L’accord sur la future relation commerciale est, de ce point de vue, une bonne nouvelle à la fois parce qu’il clôt le douloureux chapitre du Brexit sur une note positive et parce que la négociation qui l’a précédé a permis d’affirmer la cohésion du bloc des Vingt-Sept, plus unis que jamais face aux demandes britanniques. C’est de bon augure pour le futur de l’Europe au lendemain de la rupture avec le Royaume-Uni.

La recherche du consensus

Autre motif de satisfaction, la fin de la querelle avec la Hongrie et la Pologne, qui menaçaient de bloquer le plan européen de relance économique si le versement des fonds devait dépendre du respect de l’Etat de droit dans les pays bénéficiaires, comme l’exigeaient la Commission européenne et la plupart des gouvernements. Un compromis a été heureusement trouvé dans la meilleure tradition des négociations communautaires, qui demandent du temps mais permettent d’établir des consensus, au moins provisoires.
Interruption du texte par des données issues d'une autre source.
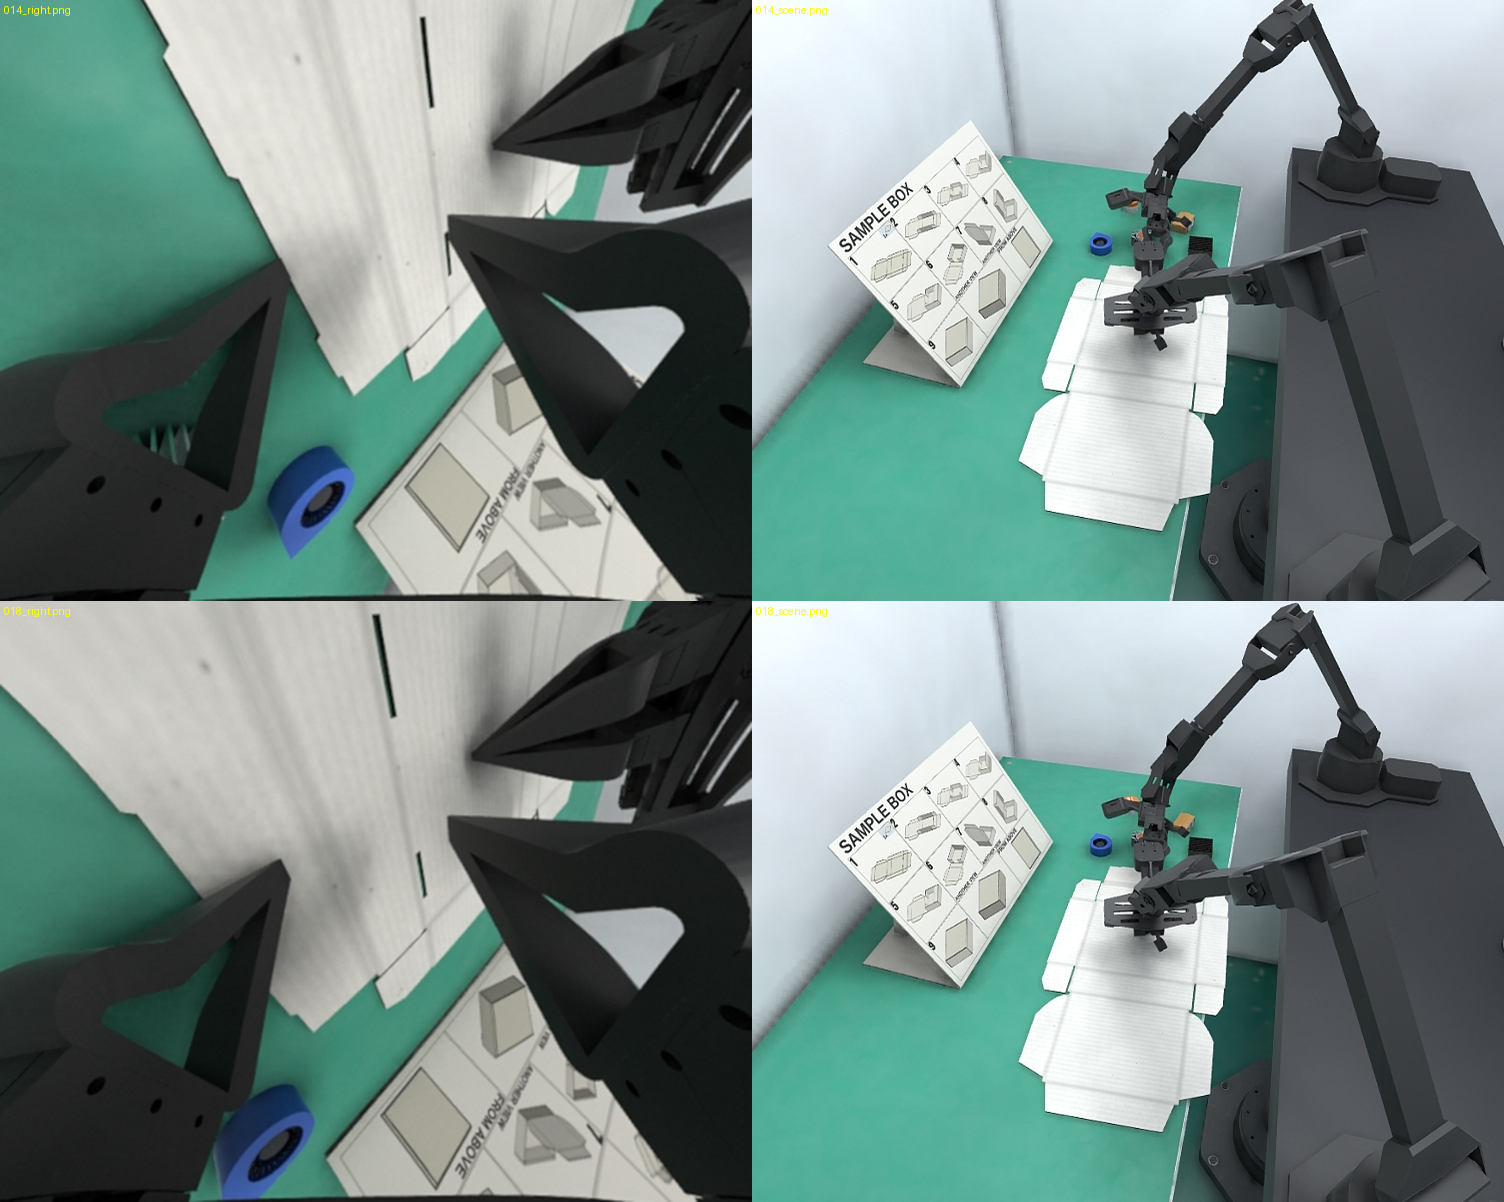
La mésentente demeure sur la question de l’Etat de droit et des valeurs démocratiques mais ce différend, aussi grave soit-il, n’empêche pas d’avancer dans l’intérêt mutuel. L’intérêt de l’Europe est bien de mettre en œuvre l’ambitieux plan de relance adopté il y a quelques mois qui prévoit, pour la première fois, une mutualisation de la dette, franchissant un pas décisif dans l’approfondissement de la solidarité européenne. C’est une date historique pour l’unité de l’Europe ou, au moins, le signe d’une embellie dans le ciel nuageux de l’idéal européen.

Mais la principale embellie vient sans doute de la façon dont l’Union européenne a affronté la crise du coronavirus dans un souci de concertation et de coordination entre les Etats membres. Cela n’avait pas bien commencé, les gouvernements européens réagissant d’abord en ordre dispersé. La présidente de la Commission, Ursula von der Leyen, appuyée par la plupart des dirigeants européens, a compris le danger. Elle a su prendre la main pour organiser une riposte commune, en particulier pour approvisionner l’ensemble de l’Europe en vaccins, après que l’Agence européenne du médicament a donné son aval. Symbolique a été le choix d’une date commune pour le lancement des campagnes de vaccination dans les vingt-sept pays, le Royaume-Uni ayant, comme d’habitude, fait bande à part pour être le premier dans la course à la vaccination.

Dans le domaine sanitaire, qui relève pourtant principalement de la compétence des Etats membres, « l’Europe, comme l’a dit le commissaire européen Thierry Breton dans un entretien au Journal du Dimanche, a pris son destin en main » pour faire face aux besoins, en masques, en respirateurs et enfin en vaccins. « Face à l’ampleur de la pandémie, les pays ont souhaité plus de coordination sous l’égide de la Commission Von der Leyen », ajoute-t-il. Sollicitée, l’Union européenne a répondu présente. Là aussi, comme sur le plan de relance, « la solidarité a primé », constate le commissaire européen.